Species of gastropod

Buccinastrum deforme, common name the collared buccinum, is a species of sea snail, a marine gastropod mollusk in the family Buccinanopsidae, the Nassa mud snails or dog whelks and the like.

==Description==
The size of the shell varies between 23 mm and 70 mm.

The ovate shell is smooth and ventricose. The spire is formed of six slightly convex whorls. The body whorl is very large and slightly canaliculated. The coloring is of a deep violet and oftentimes of a yellowish ash color, with a small white band which borders the base of each whorl of the spire. There exists also at the base of the shell, a large band of a grayish white color. Upon some specimens longitudinal whitish lines are seen, which are the vestiges of the several additions to the shell. The aperture is large and ovular. The columella is strongly arched, and upon all its length is seen a callosity of a yellowish color. The outer lip is of a reddish brown internally.

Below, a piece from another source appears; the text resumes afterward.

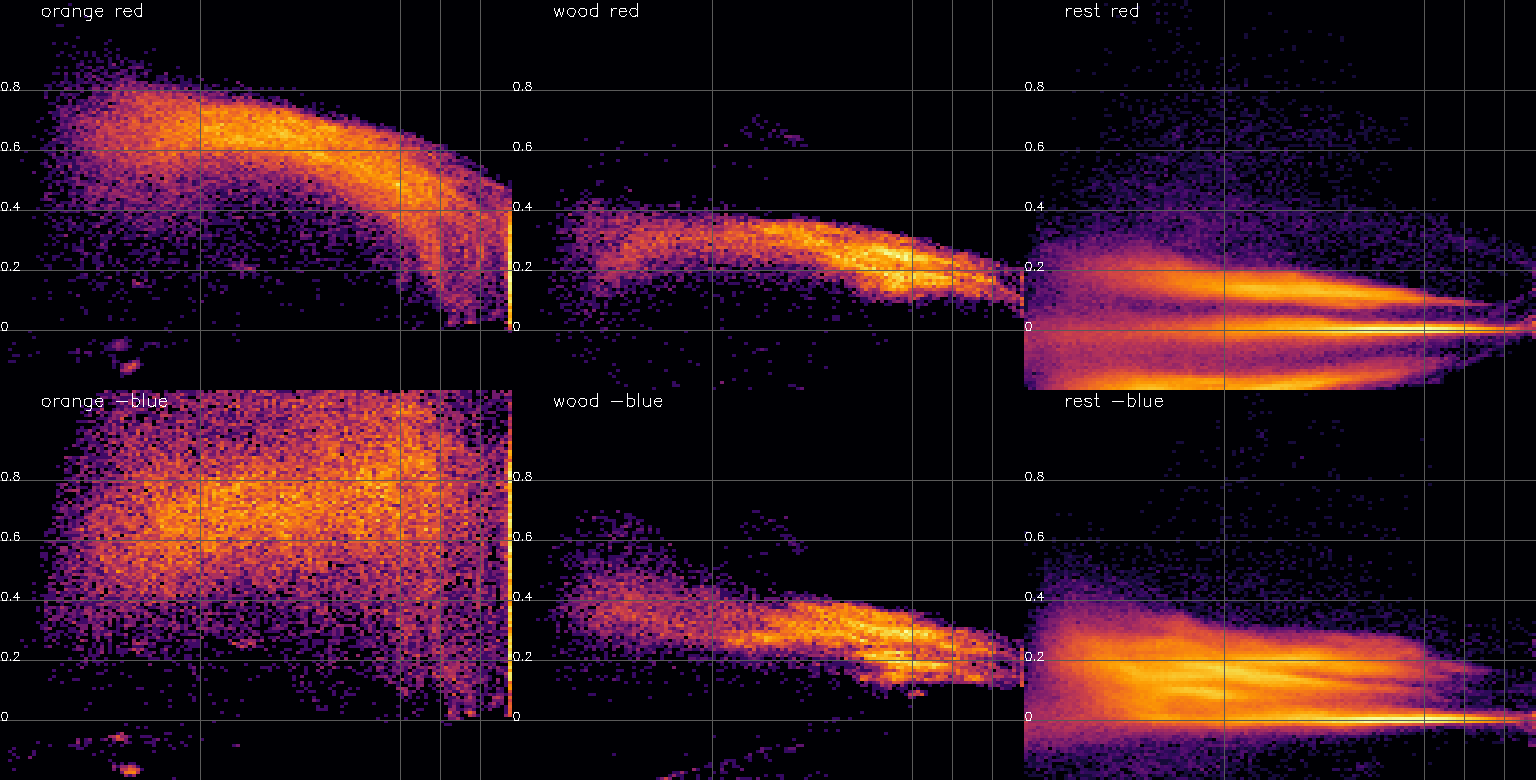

This shell is very different from other species in its form, which is globular, and its color, of a deep violet. In some specimens the spire is more elongated, and sometimes, within the shell, where it is of a paler violet, are delineated deeper bands. One only exists upon the upper whorls, and two broader upon the lowest.

==Distribution==
This marine species occurs from Uruguay to Argentina.

==Imposex==
The phenomenon known as imposex, the development of nonfunctional male sexual organs in female individuals, has been observed in B. deforme. This condition is triggered by exposure to organic tin compounds such as tributyltin (TBT) and triphenyltin (TPT), is irreversible, and can have severe consequences for gastropod species, ranging from individual sterilization to potential population collapse. Organotin compounds are commonly used as biocides and antifouling agents, added to marine paints to prevent organisms from growing on the hulls of boats and ships. As a result, high concentrations often accumulate in the waters around shipyards and docking areas, posing a serious threat to nearby marine life through prolonged exposure.